Deep down, I always knew this. Because before I ever started working in the media, I had worked as a teacher and I absolutely loved it. But in my immaturity, I considered it too “unglamorous” to pursue as a career.

My punishment for ignoring my purpose? Years of fighting bitches and crying on the toilet. Since finally embracing my real purpose, my oh-so-difficult attitude has been sitting back, smiling, and peacefully nodding at the choices I’ve made.

So if you too find yourself doing a good old ugly cry over a missed opportunity, a broken relationship, a failing career – just know that this is simply a sign that you need a change, and deep inside you probably know what that is. Time to roll up your sleeves and do it!

I’d offer my mother’s in-your-face counselling services to get you through it, but seeing as the phrase “I’m your mother” is her only credential, it might not work for you.

Surviving Christmas Parties

Dearest Reader,

‘Tis the season and office Christmas parties have been announced. It is arguably one of the most important events in an employee’s corporate year, and a great opportunity to get to know your co-workers on a more personal level.

Alas, Christmas parties are also the perfect venue for you to make a huge idiot out of yourself in front of everyone you work with, which will taint your reputation for the year to come. But do not worry, dearest reader, as a seasoned Christmas-party-goer, I can share some helpful tips with you.

Rule #1: Despite the obvious temptation, do not get drunk

Sure, here is the perfect opportunity to get absolutely wasted on the company credit card, but we both know that your party-you is not going to be appropriate for this crowd.

Rule #2: If you find yourself drunk despite your best intentions, do not draw attention to yourself

Now is not a good time to make speeches, nor to bust a move to “Gangnam Style”. If you’re tipsy and you’re feeling a little adventurous, just try to stay close to someone who will prevent you from doing something silly.

Rule #3: If you somehow managed to become the centre of attention anyway, do not approach your superior

Fine, you couldn’t help yourself and just got yourself a new nickname that somehow captures your drunken dance moves which you just had to show off at this worst of times. But not all is lost, you can stop here. It is important that you now stick to your own kind, members of your own corporate hierarchy, even though you suddenly feel the courage to walk up to the big boss and tell him what you really think.

Rule #4: If you find yourself tapping your boss on the shoulder anyway, do not tell them what you really think.

Just thank them for this great year, this lovely party, compliment on a wonderful outfit or just smile, say merry Christmas and walk away.

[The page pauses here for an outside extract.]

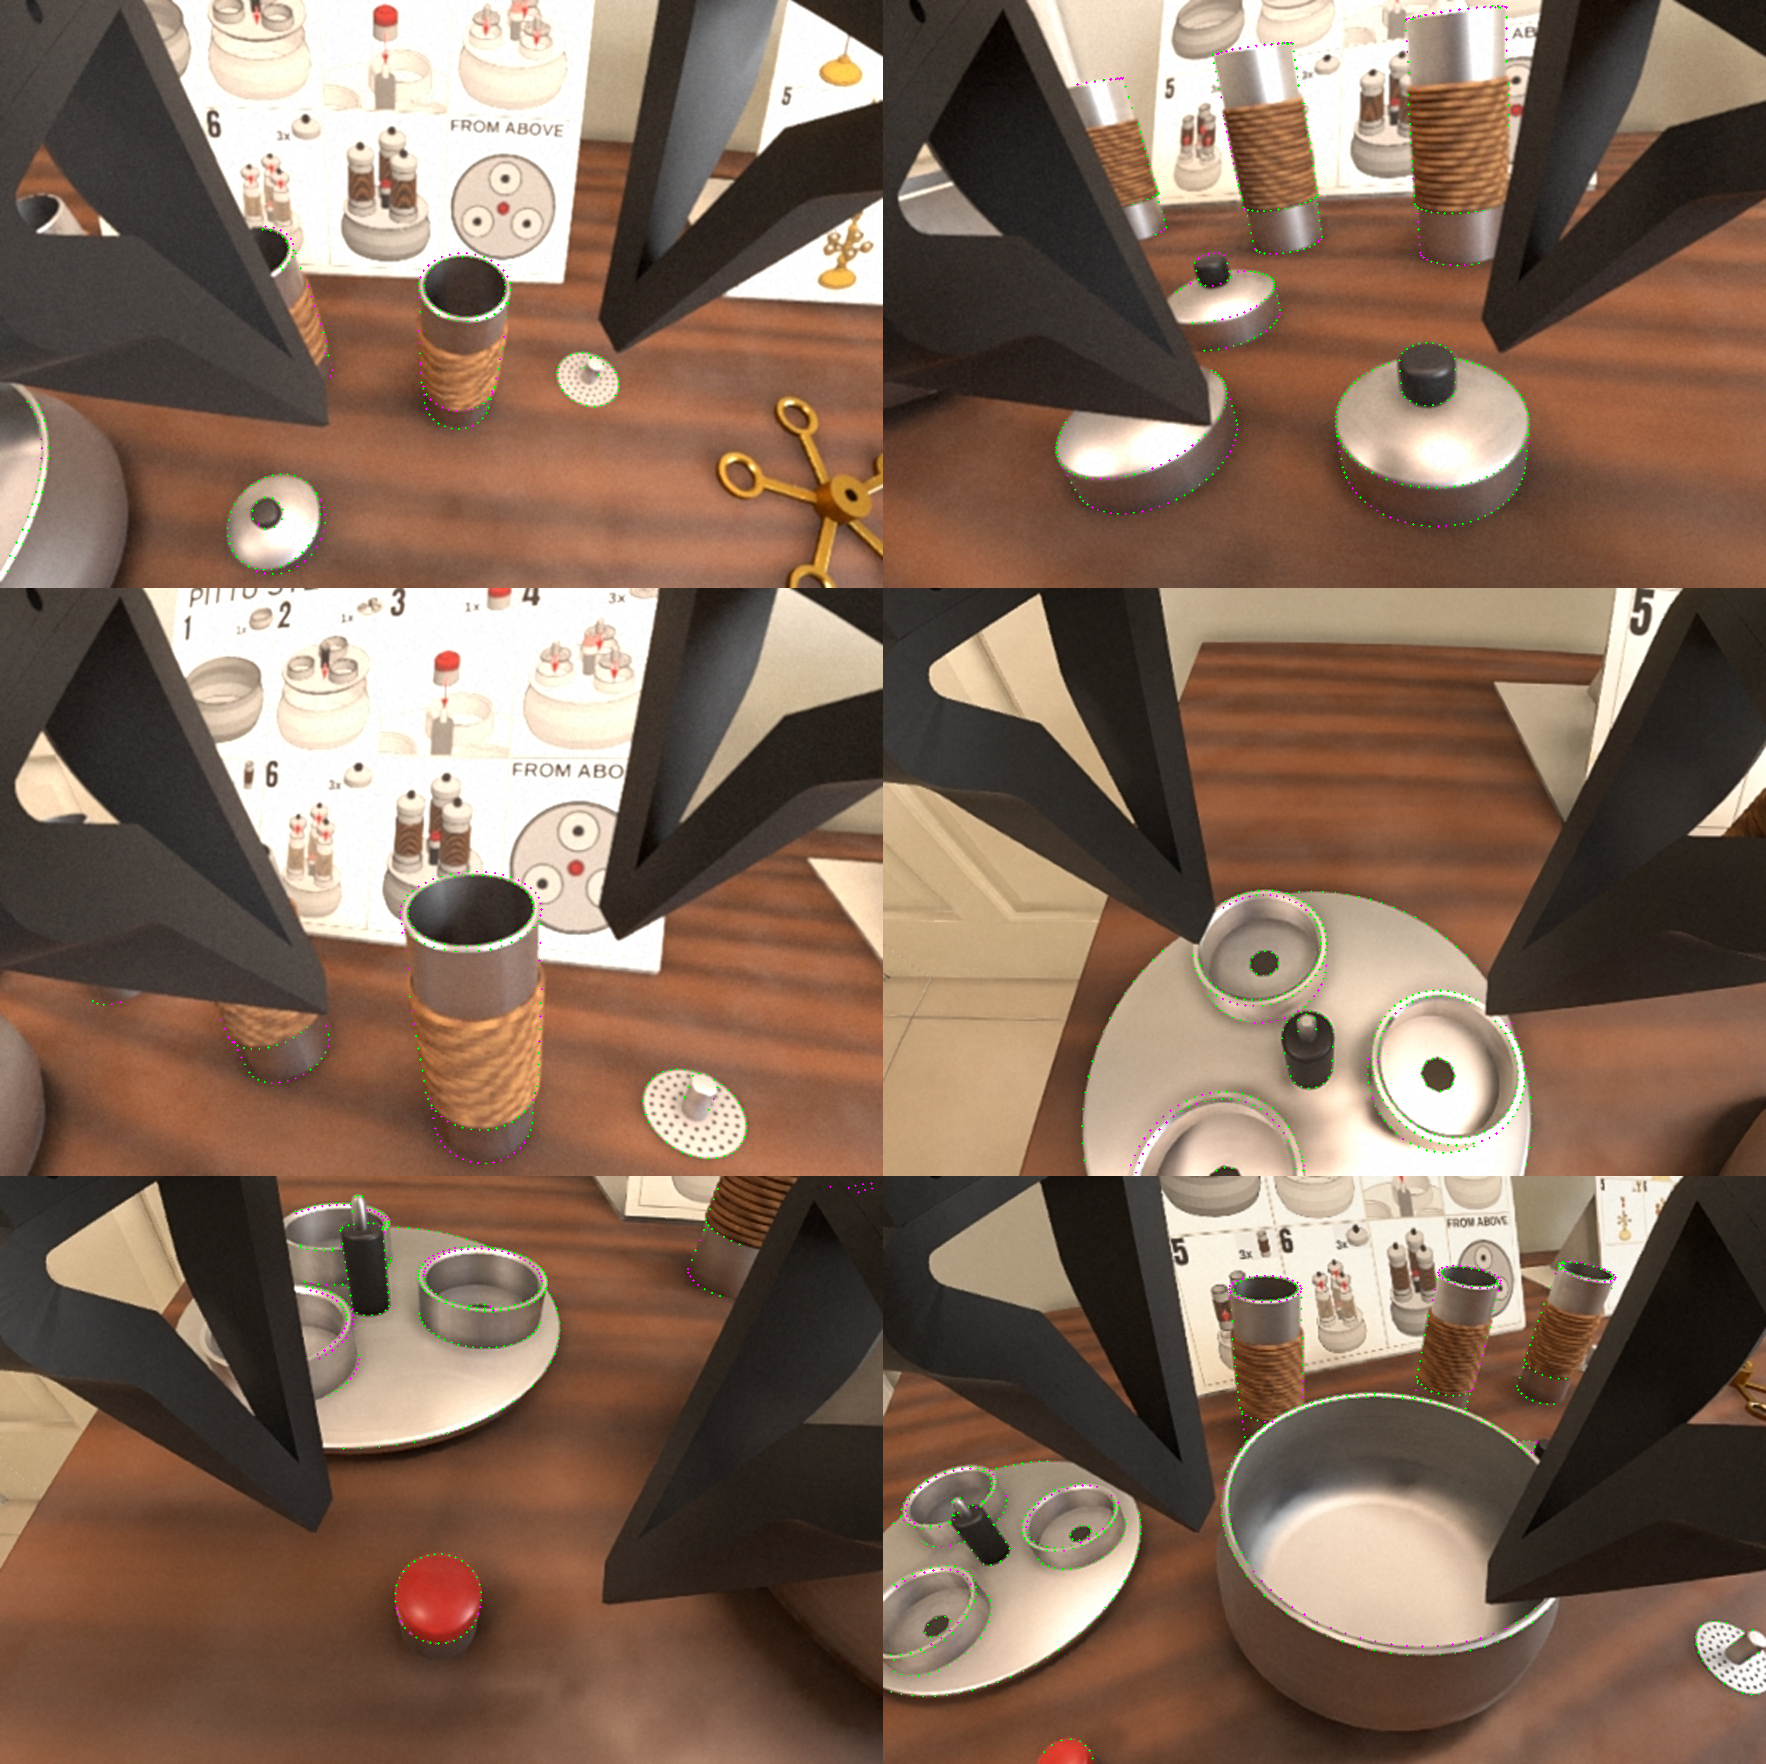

Don’t mention that you feel overworked and underpaid, that you don’t really understand what they have been doing all year because it sure as hell wasn’t working, and do not tell them that you hate their face, voice, kids, spouse or handwriting. Don’t mention things like ‘lousy management’, ‘incompetence’ and ‘greedy bastard’. Don’t get physical.

Rule #5: If you find yourself unemployed by the end of the night, remember that a new year with new beginnings is just around the corner.

What to do. Free beer right?

Totally worth it.

Fashion Your Real You

Dearest Reader,

Like any good female my age, I recently opened my wardrobe only to find it full of clothes and yet with nothing to wear. I realised that I have many things, but nothing that is truly wearable day to day. Why? Why are women like this?

I have answers.

Reason #1: Special Occasions

I had an extensive selection of ‘special occasions’ dresses. Often, they were expensive, uncomfortable and really never served any purpose other than the said special occasion.

How many special occasions are there really in everyday life? It is the harsh truth that my life, and your life, is generally mundane; you don’t have 10 special occasions a year, each requiring a different dress.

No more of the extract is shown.